私たちは現在、蝶の谷の上空を飛行している。
「プレイヤー反応です!前方に大集団–––68人、これがおそらくサラマンダーの強襲部隊です。さらにその向こう側に14人、シルフ及びケットシーの会議出席者と予想します。双方が接触するまであと50秒です」
かなり急いで飛んできたが、すでにサラマンダーの大軍は会談近くに迫っていた。
「–––間に合わなかったね。ありがとう、2人とも。ここまででいいよ。キミ達は世界樹に行って……短い間だったけど、楽しかった」
リーファは笑顔でそう言ってくるが、キリトは、
「ここで逃げ出すのは性分じゃないんでね」
不敵な笑みを浮かべ、猛スピードで会談場所へと向かって飛んでいった。
「ちょ……ちょっとぉ‼︎なによそれ‼︎」
「キリトはああいう奴なんだ。リーファ、君はシルフとケットシーを頼む」
私はリーファに向かってそう言い残し、キリトの後を追う。彼のことだ。とんでもないことを考えているに違いない。
「双方、剣を引け‼︎」
▼
私はキリトの後ろに降り立つ。
リーファは領主たちの方へと出向く。どうやら、ぶつかり合う直前にギリギリ間に合ったようだ。
「指揮官に話がある!」
キリトが再度叫ぶと、サラマンダー部隊の奥から指揮官らしき大柄な男がゆっくりと前に出た。
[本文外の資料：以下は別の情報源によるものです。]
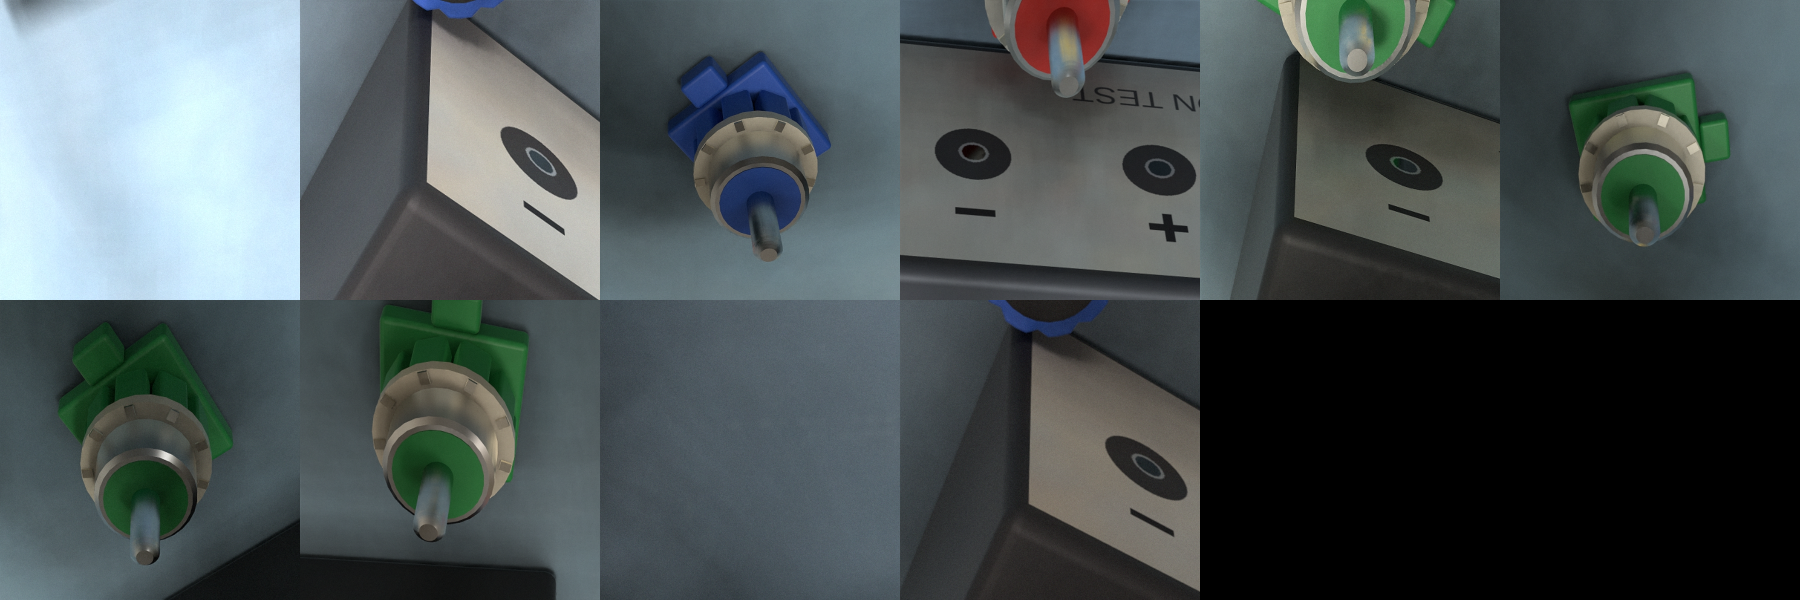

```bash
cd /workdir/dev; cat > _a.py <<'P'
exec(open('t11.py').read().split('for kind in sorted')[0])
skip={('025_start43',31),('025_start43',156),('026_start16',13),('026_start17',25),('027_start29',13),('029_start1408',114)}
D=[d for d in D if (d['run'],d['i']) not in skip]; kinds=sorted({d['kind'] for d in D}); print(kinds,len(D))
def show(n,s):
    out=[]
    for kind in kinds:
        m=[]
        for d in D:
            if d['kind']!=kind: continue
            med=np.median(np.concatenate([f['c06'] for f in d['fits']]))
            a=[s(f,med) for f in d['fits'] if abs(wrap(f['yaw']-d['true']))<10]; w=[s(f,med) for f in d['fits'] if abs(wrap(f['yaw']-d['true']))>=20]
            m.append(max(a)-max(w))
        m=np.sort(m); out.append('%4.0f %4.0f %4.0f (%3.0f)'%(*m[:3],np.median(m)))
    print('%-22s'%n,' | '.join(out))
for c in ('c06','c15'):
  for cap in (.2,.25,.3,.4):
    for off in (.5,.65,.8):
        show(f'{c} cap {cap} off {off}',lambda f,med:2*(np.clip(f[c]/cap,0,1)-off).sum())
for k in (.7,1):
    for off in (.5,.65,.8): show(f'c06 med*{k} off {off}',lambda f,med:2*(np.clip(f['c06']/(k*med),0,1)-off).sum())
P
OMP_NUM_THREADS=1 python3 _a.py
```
「–––スプリガンにインプが何をしている。どちらにせよ殺すには変わらないが、その度胸に免じて話だけは聞いてやろう」
「俺の名はキリト。スプリガン、インプ同盟の大使だ。この場を襲うからには、我々四種族との全面戦争を望むと解釈していいんだな?」
–––なんと無茶苦茶な……。
流石にサラマンダーの指揮官も驚いていた。
「インプとスプリガンが同盟だと……?護衛の一人もいない貴様がその大使だと言うのか」
「いや、後ろにいるインプの彼が俺の護衛だ。この場にはシルフ・ケットシーとの貿易交渉に来ただけだからな。だが会談が襲われたとなればそれだけじゃすまないぞ」
貴様の嘘に私を巻き込まなと言いたかったが、そんな事を言える状況ではないので今は黙っておく。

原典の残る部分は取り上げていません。